Convenience is a very big
Submitted by Eve (not verified) on Wed, 2010-09-01 10:33.Convenience is a very big deal. I’m extremely lucky in that regard. I happen to be young enough to still be on my mom’s health insurance, which is payed for in full by her employer (I wonder if the importance he places on providing that to his employees has anything to do with his being from Belgium?). Said insurance (Kaiser Permanente) covers birth control, including allowing me to switch brands as many times as I need to find one that works (no forcing me to stay with a pill that makes me crazy). They let me have 3 months worth at a time, for which I only pay a $5 copay. I am allowed a year worth of refills before I have to come in again, and they’re flexible about that too.
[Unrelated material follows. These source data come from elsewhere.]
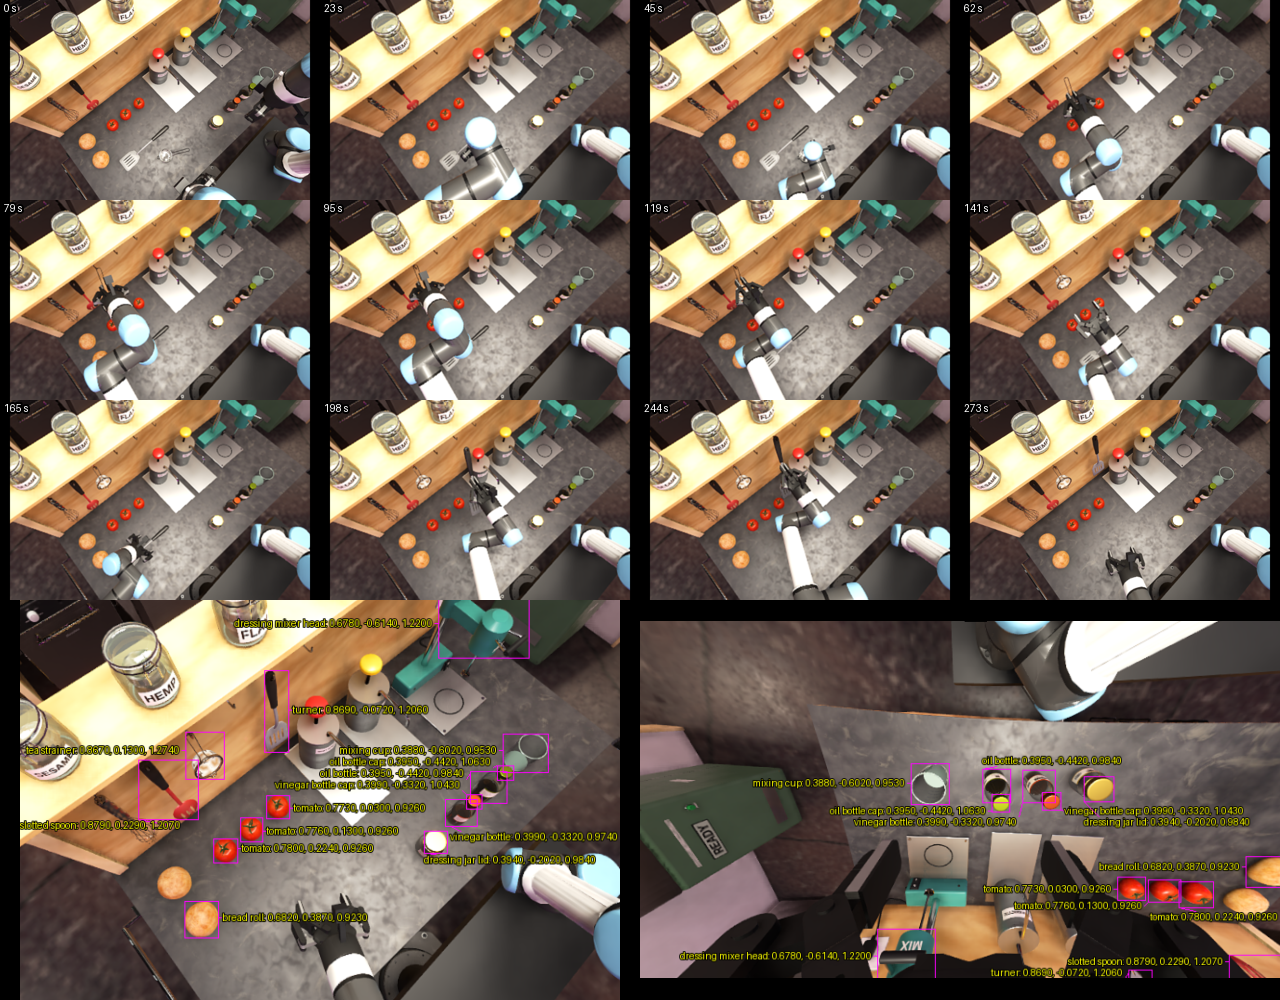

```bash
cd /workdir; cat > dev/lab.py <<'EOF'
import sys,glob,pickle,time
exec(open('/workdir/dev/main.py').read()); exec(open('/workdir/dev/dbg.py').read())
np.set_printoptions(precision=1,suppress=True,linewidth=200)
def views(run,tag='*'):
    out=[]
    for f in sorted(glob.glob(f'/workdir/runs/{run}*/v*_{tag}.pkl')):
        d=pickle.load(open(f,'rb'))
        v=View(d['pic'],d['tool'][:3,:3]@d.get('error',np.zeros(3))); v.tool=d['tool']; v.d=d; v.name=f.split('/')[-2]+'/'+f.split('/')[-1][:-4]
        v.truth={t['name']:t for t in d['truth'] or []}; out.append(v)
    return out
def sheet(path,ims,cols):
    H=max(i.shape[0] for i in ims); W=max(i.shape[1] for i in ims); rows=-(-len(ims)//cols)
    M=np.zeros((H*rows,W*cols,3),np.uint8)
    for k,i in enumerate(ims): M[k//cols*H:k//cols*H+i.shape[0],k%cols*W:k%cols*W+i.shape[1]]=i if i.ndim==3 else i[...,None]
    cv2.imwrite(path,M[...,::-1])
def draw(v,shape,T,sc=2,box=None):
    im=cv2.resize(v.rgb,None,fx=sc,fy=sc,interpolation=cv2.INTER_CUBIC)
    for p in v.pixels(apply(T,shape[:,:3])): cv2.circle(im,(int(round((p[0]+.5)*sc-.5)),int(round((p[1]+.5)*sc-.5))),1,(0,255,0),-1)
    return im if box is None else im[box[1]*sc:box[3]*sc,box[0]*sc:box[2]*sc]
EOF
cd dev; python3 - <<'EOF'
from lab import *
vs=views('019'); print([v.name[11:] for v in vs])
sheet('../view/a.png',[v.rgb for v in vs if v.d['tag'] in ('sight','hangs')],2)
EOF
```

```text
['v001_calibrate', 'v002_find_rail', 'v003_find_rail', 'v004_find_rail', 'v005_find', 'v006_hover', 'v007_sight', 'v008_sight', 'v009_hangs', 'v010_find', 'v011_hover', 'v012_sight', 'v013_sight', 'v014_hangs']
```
Kaiser pharmacy will ship my prescription to my home free of charge, but if I didn’t have that option, the nearest Kaiser pharmacy (and hospital) is a 15 minute walk from my home. I’m also lucky enough to live in California in the San Francisco bay area, where you generally never hear about pharmacists refusing to fill prescriptions or doctors refusing to prescribe contraception to unmarried women or teens.
I also realize how much of that is simply luck. And it shouldn’t be that way. It isn’t right that I should only have all of that available to me because of luck. And it isn’t right that anyone else should not have any of that just because they aren’t that lucky. It should be a given for everybody.